Meeting of the PGA Tour Board to Deliberate on Potential Merger with LIV Golf, Supported by Saudi Funding

The PGA Tour’s board convened in-person for the first time since a portion of its members negotiated a deal with Saudi Arabia’s sovereign wealth fund to reshape the golf industry. Despite the outcry from players and lawmakers, the board indicated its intention to proceed with the agreement. However, they acknowledged that closing the deal was not guaranteed.

During the meeting, the board refrained from voting on the deal, which includes tentative terms to establish a new company encompassing various golf businesses. This new entity would have abundant Saudi funding but would be predominantly controlled by PGA Tour leaders. By convening, the board aimed to bring stability to the tour amidst internal division and global scrutiny, although they anticipate lengthy negotiations.

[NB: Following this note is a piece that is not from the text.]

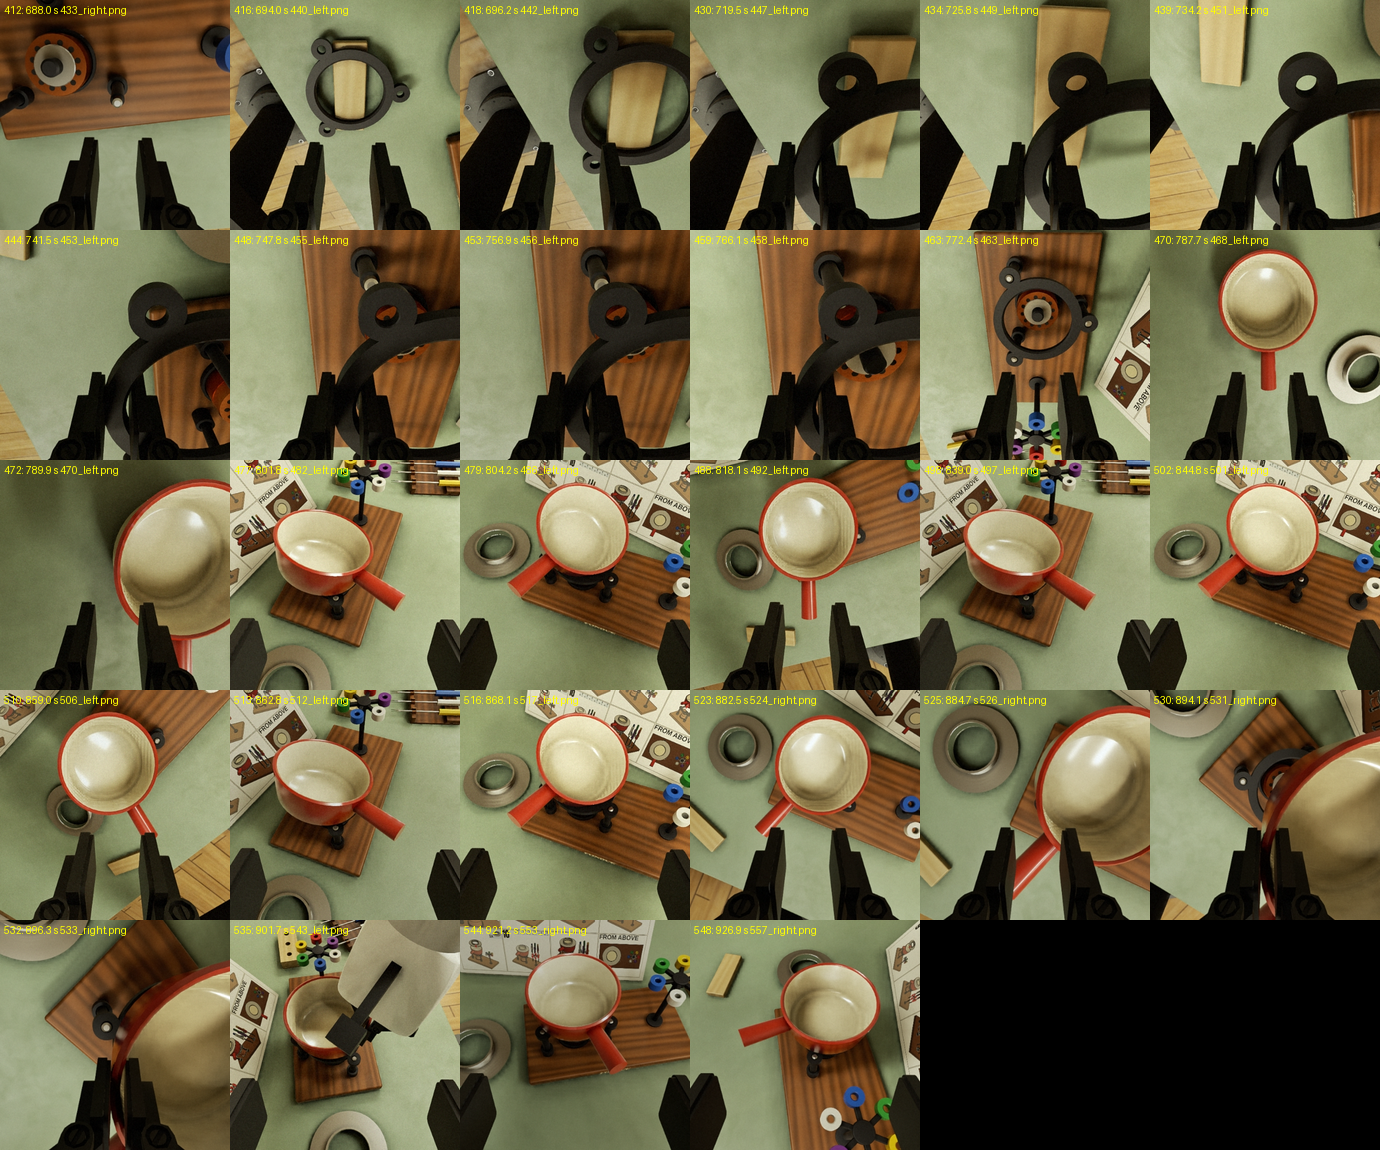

In a carefully worded statement, the board stated that they have entered a new phase of negotiations to determine if a definitive agreement can be reached in the best interest of players, fans, sponsors, partners, and the game as a whole. They also expressed their commitment to the safeguards outlined in the framework agreement, ensuring that the PGA Tour would retain control over the potential new commercial entity. The board was keen on avoiding further alienation of players who were blindsided by the initial news of the deal.

This meeting occurred three weeks after the surprising announcement of the deal and one day after the tour shared a copy of the five-page framework agreement with a Senate subcommittee. Notably, the framework agreement lacked binding commitments and left numerous important details to be resolved.

Although both the PGA Tour and the Saudi wealth fund are expected to contribute their golf ventures, such as LIV Golf, to the new company, the rapid signing of the agreement omitted any valuations or completed assessments in advance. The agreement does not specify the scale of the wealth fund’s investment, but it does outline the leadership structure and safeguard the fund’s investment rights.

The few binding clauses in the agreement include a nondisparagement pledge between the tour and the wealth fund (excluding players) and a truce preventing rival circuits from recruiting golfers from each other. If a final agreement is not reached by the end of the year, the tour and the wealth fund can revert to their original businesses without financial penalties, unless mutually extended.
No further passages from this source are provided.